リング上で対峙しているのにも関わらず和やかな雰囲気。

大型イベントの最終戦ともある為に本戦の決勝戦と並行して執り行われているが、お客様は満員の様子。

対戦相手も準備が出来たのかレフェリーが両者を下がらせる。

 

 

 

「初戦は誰が行きます?」

 

「とりま、アタシに任せて~」

 

「頑張ってください!!美星さん!!」

 

 

 

リングに残った美星は2人にウィンクを残すとリング中央でフレイア鏡と対峙する。

 

 

 

「本戦では仲間だったのに・・・運命とは皮肉なものですわ」

 

「アタシはなんとも思っちゃないけどねぇ~」

 

 

 

ゴングが鳴ったと同時に2人は飛び出す。

しかし、お互いにロープを使って戻ってくると同時にヒップアタックを放つ。

お互いの尻と尻がぶつかり合って2人共座り込むが会場はその光景に大盛り上がりをみせる。

2人は即座に立ち上がるとそのままお互いにタッチをしたのだ。

 

 

リングインしたのは、佐倉絢音とキャシィ・ワイルド。

いつものように力比べが始まるが、今日の絢音は冴えていた。

 

 

 

「せいやぁぁぁっ!?」

 

「Woh!?!?」

 

 

 

力を一気に脱力した絢音。

それにより態勢を崩したキャシィはそのまま一本背負いで放り投げられてしまう。

この技には驚きの声をあげてしまうキャシィではあるが嬉しそうにまた身構える。

 

 

 

「今の技は柔道のやねぇ~くぅぅぅ・・・・・いくでぇぇぇ!!」

 

「はいっ!!」

 

 

 

お互いに間合いを詰めると手の届く距離まで2人が向き合う。

すると始まったのはエルボースマッシュの応酬。

 

 

 

「やぁぁぁぁっ!!」

 

「はぁぁぁぁっ!!」

 

 

 

パワータイプ同士のプライドと意地にも似たぶつかり合いに会場は応援の声で盛り上がりをみせる。

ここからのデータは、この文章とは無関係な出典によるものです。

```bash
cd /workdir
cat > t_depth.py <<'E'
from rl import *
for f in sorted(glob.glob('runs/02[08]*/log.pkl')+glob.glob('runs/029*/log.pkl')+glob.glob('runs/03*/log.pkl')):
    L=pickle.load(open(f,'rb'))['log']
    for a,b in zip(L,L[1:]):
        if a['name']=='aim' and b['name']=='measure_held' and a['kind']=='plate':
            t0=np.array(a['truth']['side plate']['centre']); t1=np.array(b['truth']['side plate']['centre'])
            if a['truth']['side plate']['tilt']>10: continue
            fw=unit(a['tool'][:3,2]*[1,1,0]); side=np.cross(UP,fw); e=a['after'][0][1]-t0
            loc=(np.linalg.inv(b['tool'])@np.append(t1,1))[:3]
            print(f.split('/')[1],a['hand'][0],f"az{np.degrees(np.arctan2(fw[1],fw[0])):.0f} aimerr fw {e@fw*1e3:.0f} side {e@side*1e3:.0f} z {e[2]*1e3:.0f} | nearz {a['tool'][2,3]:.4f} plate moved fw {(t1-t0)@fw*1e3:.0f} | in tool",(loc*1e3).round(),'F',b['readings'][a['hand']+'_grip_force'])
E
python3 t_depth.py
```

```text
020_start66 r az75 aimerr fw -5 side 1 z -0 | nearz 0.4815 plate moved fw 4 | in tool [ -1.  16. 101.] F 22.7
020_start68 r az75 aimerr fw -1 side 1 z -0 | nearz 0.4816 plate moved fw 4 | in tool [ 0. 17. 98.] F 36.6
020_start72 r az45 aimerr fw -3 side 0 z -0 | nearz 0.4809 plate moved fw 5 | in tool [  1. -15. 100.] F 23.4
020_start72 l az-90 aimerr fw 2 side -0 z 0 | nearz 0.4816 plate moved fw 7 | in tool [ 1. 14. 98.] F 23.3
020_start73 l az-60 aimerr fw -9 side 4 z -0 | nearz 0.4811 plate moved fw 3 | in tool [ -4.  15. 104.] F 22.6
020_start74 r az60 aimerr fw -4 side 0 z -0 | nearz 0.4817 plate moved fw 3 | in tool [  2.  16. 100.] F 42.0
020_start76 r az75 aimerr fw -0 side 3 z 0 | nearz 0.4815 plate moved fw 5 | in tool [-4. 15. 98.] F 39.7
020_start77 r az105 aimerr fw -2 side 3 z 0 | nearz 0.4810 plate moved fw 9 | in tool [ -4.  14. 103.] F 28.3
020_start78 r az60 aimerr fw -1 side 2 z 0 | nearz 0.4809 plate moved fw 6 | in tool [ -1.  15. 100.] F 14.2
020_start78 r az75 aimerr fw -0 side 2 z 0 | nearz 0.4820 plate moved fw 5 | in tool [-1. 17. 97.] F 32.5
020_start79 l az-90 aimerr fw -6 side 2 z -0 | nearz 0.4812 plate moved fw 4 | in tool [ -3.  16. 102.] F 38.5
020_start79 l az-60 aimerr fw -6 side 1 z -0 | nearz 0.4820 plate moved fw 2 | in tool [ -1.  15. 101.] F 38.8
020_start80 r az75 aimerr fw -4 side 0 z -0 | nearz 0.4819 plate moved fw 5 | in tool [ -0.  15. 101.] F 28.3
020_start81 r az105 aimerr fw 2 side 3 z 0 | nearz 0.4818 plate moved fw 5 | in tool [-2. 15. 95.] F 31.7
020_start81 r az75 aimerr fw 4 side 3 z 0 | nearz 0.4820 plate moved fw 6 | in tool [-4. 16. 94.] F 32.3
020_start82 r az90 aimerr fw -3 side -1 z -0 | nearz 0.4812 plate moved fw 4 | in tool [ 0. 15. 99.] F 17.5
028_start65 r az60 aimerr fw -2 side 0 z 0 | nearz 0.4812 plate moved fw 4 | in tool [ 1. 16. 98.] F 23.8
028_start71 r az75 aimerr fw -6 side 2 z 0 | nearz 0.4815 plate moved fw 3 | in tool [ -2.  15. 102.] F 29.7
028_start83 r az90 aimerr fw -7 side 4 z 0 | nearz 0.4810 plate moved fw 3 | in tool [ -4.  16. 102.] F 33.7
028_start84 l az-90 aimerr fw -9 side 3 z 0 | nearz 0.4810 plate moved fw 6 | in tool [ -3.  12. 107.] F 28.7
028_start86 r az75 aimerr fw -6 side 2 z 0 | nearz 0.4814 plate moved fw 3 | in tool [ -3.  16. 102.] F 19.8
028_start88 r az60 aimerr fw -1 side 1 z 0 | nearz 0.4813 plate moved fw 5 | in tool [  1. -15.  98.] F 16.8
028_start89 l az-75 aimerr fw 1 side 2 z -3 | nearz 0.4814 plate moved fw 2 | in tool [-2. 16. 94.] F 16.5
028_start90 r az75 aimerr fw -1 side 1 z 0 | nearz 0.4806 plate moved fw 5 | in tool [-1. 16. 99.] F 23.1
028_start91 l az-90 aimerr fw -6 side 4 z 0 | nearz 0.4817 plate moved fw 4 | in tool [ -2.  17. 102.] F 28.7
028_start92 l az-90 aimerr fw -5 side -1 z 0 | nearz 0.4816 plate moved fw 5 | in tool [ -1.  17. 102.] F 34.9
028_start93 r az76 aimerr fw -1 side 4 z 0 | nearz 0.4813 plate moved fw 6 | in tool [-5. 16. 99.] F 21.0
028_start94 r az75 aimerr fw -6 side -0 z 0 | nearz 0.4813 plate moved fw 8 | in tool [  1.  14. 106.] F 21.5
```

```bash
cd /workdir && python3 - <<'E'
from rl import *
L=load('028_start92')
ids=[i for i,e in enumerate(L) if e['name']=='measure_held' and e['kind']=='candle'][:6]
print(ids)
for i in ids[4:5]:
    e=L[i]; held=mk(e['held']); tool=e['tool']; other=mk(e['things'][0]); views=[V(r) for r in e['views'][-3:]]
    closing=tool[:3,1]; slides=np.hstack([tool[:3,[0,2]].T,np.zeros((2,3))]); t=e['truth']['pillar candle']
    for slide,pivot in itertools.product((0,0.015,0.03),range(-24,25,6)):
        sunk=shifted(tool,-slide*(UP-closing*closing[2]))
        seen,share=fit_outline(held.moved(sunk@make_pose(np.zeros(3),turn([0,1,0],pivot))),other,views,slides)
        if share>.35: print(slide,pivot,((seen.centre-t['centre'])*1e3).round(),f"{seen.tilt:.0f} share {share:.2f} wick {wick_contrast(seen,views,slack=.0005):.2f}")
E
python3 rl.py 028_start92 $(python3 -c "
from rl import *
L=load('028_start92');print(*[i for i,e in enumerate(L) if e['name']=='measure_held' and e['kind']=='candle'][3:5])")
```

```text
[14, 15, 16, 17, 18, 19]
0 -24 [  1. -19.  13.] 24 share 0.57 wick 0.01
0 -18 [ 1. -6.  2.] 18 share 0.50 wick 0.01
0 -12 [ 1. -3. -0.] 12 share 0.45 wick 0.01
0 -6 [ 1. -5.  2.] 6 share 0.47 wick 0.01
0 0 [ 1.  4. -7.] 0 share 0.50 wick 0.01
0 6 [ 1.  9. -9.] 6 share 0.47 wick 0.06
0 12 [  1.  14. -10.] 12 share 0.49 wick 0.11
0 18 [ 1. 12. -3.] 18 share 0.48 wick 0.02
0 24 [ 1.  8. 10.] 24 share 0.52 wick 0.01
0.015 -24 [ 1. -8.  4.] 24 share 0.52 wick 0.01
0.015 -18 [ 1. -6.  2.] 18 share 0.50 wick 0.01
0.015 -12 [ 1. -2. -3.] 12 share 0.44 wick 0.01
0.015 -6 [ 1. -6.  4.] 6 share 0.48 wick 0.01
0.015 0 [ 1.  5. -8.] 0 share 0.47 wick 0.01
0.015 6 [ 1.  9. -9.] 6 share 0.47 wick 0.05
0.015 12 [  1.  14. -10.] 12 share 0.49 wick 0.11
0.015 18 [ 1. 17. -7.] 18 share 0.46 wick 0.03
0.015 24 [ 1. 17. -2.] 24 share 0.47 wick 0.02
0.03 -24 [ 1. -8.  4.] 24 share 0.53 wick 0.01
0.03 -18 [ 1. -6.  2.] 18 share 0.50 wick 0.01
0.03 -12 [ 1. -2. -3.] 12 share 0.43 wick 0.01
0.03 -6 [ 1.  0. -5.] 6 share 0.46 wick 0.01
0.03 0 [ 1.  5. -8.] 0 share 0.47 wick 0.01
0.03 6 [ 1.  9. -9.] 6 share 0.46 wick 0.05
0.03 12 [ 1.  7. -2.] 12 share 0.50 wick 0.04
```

そして、何度もぶつかり合う2人だったが・・・先に動いたのは、絢音である。

 

 

 

「一・掌・入・魂!!!!」

 

「がぁぁっ!?」

 

 

 

力一杯の掌底アッパーがキャシィを捉える。

見事に鋭い一撃を受けたキャシィは倒れてしまい、そのままフォールを狙われるがカウント2で返した。

 

 

すると絢音は真琴とタッチをしキャシィはナイトメアガールとタッチをした。

長い髪を靡かせながら様子を伺う真琴とは違い、ナイトメアガールはマスク越しにもわかるようにいやらしく舌なめずりをしていた。

 

 

 

「ぐぅっ・・・・・!?!?」

 

 

 

ミッドナイトブレス。

ナイトメアガールの口からピンク色の霧状のモノを噴出する得意技。

まともに正面から浴びてしまった真琴は苦しそうに両目を瞑りしゃがみ込んでしまう。

その姿を確認したナイトメアガールはロープへと走り出すと反動を使って技を仕掛けようとした刹那。

 

 

 

「そこだぁぁぁっ!!」

 

「・・・・・くっ!?」

 

 

 

無造作なミドルキックが空を切ったのだ。

しかし、それはもう半歩前に進んでいれば直撃コースだったナイトメアガールからすれば間一髪である。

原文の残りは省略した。